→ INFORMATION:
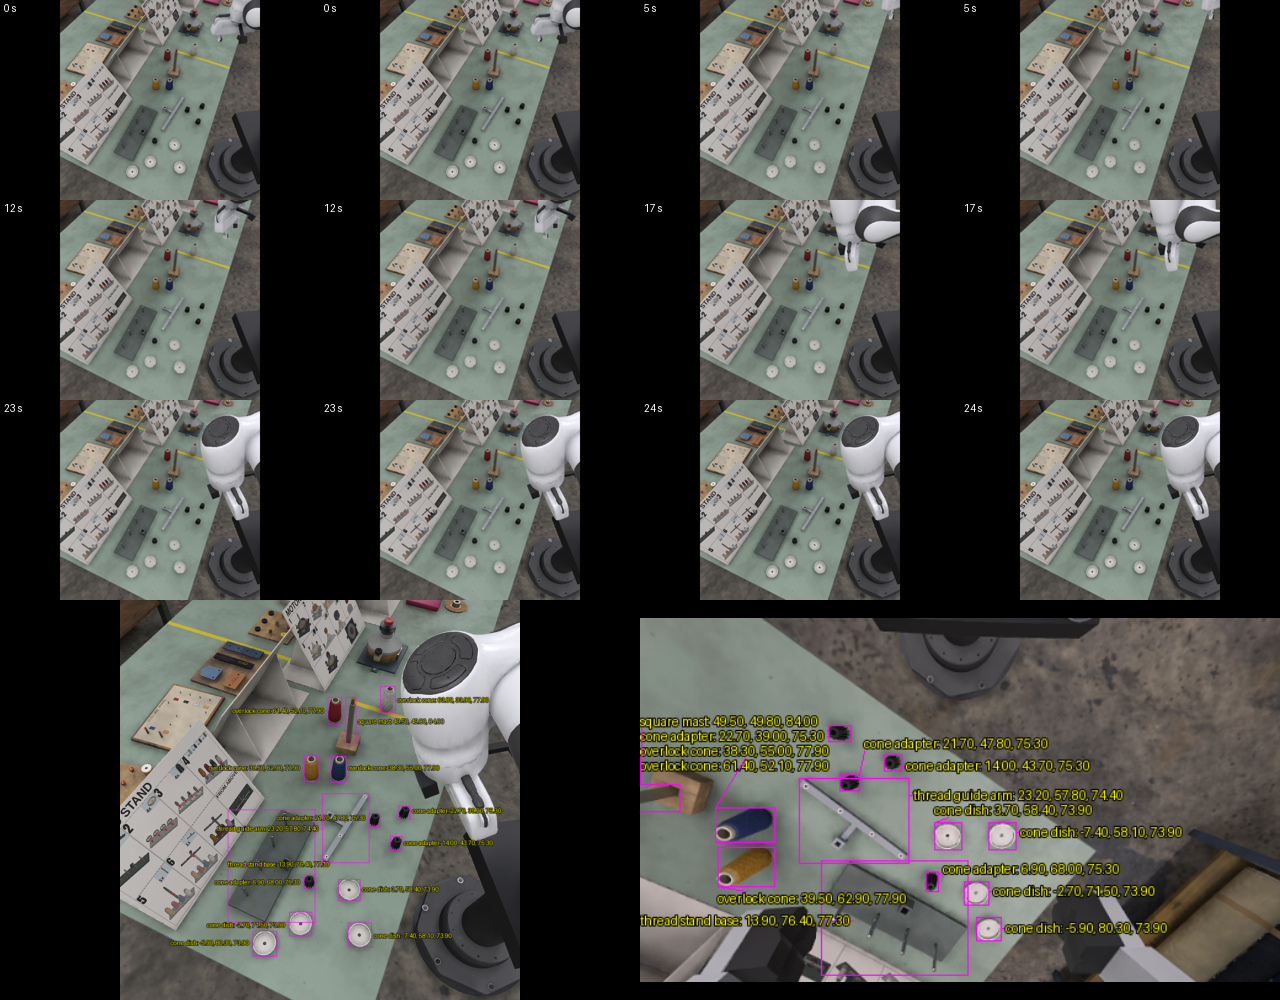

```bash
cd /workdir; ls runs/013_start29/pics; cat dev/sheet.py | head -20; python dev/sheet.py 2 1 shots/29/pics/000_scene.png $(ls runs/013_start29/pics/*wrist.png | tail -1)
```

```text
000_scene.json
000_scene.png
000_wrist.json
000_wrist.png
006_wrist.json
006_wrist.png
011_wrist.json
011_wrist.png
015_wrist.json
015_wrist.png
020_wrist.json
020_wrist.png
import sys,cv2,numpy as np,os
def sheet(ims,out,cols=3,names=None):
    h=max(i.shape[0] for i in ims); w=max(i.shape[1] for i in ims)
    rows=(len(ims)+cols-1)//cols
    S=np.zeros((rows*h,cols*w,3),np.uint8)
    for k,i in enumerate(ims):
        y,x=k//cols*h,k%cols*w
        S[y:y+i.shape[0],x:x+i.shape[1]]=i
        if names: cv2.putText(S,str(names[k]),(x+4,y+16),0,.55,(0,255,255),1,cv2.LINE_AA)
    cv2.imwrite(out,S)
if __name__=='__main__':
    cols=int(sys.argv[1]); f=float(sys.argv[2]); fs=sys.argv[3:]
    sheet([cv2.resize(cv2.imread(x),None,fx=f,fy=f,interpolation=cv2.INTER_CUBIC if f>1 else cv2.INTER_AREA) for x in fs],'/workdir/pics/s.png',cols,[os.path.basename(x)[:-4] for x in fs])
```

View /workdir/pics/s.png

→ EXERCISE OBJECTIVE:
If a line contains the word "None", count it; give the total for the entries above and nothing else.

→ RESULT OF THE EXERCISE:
2